Sunday, 12 May 2013

Working with Doctors



I've got to admit that the booklet I illustrated for the Royal College of Anaesthetists - Rees Bear has an Anaesthetic - was one of the most challenging projects I have ever worked on. But it was also one that has meant the most to me on a personal level and is certainly one that has given me an enormous sense of achievement.

Rees Bear has an Anaesthetic is part of a range of booklets for children who are about to have an operation or other procedure requiring them to be anaesthetized. I worked very closely with two Anaesthetists on this project and there were two committees involved in the decision making process. The brief was that Rees's booklet should be in picture book format for children under five years old and should inform them about anaesthesia through telling the story of a childlike character who goes to hospital for an operation. My challenge was to make sure that there would be enough information in the illustrations to answer questions young children might have about anaesthesia but not to overwhelm them with medical detail.

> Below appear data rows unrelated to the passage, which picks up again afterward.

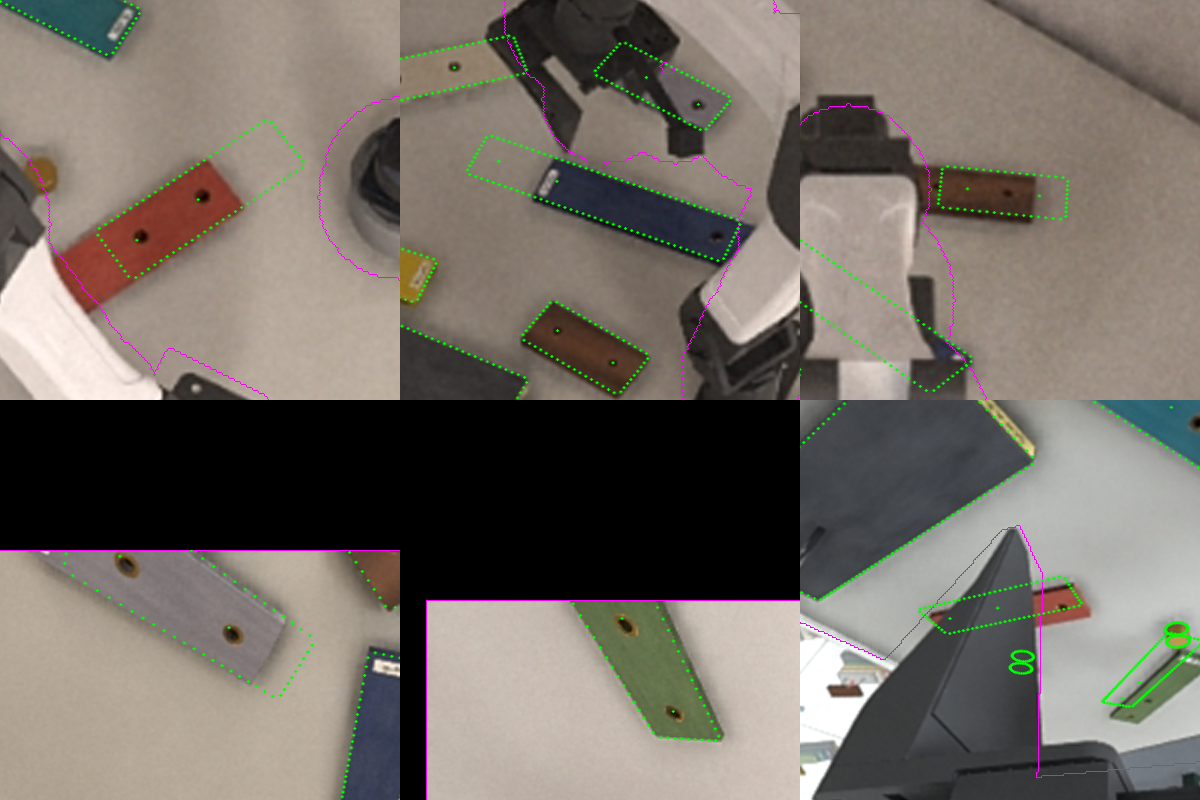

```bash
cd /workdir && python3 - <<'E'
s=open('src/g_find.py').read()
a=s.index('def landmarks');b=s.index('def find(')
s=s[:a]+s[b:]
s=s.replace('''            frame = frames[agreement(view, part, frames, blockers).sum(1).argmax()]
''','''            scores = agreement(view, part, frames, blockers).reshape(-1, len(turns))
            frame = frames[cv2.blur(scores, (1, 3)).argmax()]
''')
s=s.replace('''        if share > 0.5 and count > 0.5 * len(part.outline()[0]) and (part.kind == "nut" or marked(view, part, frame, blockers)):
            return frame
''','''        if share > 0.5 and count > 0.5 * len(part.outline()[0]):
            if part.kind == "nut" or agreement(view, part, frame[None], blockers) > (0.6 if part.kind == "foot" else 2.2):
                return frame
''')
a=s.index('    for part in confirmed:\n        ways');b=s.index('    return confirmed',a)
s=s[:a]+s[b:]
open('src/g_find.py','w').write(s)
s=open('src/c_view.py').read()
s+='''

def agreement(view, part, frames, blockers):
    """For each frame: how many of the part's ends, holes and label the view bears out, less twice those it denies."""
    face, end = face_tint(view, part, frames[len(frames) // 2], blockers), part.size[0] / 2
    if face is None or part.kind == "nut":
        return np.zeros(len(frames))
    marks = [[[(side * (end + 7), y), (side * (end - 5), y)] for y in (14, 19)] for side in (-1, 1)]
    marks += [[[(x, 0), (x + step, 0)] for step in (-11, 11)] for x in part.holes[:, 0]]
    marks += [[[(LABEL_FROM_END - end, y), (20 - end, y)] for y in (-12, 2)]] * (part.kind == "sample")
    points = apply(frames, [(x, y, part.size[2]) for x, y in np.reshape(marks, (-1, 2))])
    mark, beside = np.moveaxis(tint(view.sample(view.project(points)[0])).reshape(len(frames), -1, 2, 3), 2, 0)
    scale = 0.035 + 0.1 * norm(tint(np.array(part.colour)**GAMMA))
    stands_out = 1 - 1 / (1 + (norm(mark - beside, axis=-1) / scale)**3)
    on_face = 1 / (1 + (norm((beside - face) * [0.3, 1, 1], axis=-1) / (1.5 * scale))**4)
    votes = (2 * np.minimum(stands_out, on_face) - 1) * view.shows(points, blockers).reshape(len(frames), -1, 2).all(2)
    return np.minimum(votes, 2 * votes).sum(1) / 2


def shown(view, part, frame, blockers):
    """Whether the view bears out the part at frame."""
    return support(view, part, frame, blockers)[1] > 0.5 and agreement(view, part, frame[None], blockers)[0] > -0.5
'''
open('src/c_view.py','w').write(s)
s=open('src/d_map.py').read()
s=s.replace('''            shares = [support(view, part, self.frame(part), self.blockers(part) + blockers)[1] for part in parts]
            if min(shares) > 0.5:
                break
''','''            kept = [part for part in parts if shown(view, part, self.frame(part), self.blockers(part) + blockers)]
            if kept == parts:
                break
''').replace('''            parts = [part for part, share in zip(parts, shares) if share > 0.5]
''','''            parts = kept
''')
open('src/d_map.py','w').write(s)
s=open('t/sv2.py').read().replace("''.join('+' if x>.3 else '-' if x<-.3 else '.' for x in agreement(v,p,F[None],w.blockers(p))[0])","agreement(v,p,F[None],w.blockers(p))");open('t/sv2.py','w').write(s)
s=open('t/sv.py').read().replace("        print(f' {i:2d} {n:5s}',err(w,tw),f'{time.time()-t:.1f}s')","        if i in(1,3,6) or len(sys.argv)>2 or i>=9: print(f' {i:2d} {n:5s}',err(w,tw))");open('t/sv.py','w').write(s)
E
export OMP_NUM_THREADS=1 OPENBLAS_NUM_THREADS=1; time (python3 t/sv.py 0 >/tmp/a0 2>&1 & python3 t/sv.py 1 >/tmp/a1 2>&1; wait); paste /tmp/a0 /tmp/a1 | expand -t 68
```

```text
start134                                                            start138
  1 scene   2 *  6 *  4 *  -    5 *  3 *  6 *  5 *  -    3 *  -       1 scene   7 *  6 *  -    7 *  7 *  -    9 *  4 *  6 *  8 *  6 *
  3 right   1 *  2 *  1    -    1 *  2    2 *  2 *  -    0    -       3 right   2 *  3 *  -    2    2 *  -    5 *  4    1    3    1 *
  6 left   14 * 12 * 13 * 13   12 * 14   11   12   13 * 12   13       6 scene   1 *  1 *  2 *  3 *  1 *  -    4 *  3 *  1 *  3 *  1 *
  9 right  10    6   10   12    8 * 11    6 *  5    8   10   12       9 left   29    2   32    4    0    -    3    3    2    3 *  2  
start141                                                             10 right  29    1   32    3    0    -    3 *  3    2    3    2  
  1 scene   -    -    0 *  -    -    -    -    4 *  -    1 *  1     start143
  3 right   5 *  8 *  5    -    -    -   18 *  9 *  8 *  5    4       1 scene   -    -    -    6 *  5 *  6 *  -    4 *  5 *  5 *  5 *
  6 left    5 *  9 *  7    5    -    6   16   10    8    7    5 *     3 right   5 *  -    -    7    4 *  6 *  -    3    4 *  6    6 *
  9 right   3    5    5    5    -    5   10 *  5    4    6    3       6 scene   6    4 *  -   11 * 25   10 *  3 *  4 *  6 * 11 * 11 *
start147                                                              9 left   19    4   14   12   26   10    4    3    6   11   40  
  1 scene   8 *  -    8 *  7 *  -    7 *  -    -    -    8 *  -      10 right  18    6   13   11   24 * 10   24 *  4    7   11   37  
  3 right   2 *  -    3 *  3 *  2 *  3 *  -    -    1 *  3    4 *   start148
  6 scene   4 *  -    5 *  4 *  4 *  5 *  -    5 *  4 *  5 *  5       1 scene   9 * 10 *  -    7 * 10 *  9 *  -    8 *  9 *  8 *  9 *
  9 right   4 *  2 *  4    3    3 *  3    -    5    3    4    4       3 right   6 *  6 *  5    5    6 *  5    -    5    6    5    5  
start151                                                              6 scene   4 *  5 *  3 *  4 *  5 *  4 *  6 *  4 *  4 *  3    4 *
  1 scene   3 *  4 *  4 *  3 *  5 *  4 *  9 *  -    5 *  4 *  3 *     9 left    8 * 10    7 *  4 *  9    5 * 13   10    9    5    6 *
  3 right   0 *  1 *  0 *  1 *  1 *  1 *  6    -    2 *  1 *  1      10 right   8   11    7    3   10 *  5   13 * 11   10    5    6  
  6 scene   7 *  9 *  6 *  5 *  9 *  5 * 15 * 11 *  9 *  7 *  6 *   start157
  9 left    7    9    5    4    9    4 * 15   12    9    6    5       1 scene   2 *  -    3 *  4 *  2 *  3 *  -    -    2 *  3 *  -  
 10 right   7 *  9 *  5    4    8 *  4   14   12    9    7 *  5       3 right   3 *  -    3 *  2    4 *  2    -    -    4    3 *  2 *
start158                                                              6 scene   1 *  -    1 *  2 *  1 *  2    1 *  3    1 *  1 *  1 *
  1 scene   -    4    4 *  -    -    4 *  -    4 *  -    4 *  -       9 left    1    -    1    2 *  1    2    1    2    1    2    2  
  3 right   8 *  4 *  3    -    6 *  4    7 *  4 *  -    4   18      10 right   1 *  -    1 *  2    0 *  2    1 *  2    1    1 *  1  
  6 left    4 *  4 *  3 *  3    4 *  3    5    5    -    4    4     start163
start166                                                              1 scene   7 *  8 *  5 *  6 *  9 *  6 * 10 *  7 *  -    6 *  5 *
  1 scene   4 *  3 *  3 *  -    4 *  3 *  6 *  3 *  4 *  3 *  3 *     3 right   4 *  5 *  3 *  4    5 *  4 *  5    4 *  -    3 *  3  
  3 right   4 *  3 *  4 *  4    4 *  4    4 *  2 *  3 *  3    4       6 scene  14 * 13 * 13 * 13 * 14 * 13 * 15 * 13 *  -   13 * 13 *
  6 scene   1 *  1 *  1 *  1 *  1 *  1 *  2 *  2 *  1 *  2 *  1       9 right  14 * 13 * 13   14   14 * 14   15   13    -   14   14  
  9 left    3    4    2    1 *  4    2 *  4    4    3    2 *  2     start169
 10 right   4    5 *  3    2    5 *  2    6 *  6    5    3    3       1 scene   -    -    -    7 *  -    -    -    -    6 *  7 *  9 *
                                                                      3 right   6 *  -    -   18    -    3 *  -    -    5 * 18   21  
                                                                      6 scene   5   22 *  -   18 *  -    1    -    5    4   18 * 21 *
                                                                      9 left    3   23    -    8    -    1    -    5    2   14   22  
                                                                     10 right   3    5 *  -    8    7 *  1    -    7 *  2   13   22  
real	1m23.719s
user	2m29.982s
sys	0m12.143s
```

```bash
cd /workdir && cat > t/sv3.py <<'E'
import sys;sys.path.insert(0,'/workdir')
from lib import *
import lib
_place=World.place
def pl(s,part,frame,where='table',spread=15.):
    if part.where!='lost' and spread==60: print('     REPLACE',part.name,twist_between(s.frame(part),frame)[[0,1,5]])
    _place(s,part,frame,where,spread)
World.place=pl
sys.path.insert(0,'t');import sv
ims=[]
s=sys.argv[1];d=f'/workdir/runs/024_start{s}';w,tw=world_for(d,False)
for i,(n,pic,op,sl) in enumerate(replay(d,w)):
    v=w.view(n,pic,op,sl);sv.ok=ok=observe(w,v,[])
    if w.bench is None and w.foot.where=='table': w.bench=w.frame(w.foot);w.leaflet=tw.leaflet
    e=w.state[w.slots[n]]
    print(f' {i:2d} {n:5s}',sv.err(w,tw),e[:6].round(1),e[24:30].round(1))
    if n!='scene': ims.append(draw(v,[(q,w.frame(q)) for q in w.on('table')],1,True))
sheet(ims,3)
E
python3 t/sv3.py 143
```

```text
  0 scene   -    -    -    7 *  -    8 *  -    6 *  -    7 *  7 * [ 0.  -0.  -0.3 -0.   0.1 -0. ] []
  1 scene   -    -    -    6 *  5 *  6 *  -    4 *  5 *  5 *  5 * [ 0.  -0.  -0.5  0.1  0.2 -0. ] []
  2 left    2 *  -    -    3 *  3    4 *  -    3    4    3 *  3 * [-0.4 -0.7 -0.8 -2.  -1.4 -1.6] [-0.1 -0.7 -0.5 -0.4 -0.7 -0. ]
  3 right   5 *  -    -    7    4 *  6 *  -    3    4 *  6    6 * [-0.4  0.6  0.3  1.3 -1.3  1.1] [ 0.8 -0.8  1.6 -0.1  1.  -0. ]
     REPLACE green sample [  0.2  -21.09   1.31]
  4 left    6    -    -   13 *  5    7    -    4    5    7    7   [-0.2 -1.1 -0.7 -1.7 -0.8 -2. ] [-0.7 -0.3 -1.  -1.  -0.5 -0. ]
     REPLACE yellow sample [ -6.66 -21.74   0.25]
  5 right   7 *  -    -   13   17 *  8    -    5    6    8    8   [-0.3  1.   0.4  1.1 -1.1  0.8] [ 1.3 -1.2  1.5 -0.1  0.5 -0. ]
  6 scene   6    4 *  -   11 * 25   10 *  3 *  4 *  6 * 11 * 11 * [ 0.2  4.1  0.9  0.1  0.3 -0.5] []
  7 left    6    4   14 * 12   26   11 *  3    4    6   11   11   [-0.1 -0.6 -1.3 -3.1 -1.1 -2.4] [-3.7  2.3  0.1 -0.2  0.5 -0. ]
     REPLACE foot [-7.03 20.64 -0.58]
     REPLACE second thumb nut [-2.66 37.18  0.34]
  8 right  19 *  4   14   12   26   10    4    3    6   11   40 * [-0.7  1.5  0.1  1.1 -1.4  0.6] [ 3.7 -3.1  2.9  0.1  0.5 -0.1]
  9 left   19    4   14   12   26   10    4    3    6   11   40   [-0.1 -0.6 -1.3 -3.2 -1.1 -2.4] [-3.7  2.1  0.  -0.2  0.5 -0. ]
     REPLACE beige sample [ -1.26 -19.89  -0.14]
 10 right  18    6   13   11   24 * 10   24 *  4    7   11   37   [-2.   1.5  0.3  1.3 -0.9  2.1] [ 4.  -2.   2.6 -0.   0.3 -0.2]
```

A couple of years before I was chosen to illustrate Rees's story I had had the experience of not knowing what to expect or how to prepare my young daughter for an operation (fortunately she was very calm on the day but I almost fainted when she went under!) so I knew how important this booklet would be, not only for children but for their families as well. 

Before I started drawing Rees there were many discussions about his story, the characters and the illustrations. We wanted to make sure that all children, whatever their background or gender, would see Rees as a character they could relate to. Using a teddy bear to represent Rees seemed perfect but then we had to decide on animals to represent other characters in his story and this was not as easy as you might think. The animals had to been instantly recognisable to children from many different backgrounds, be perceived as friendly and look like they belong together.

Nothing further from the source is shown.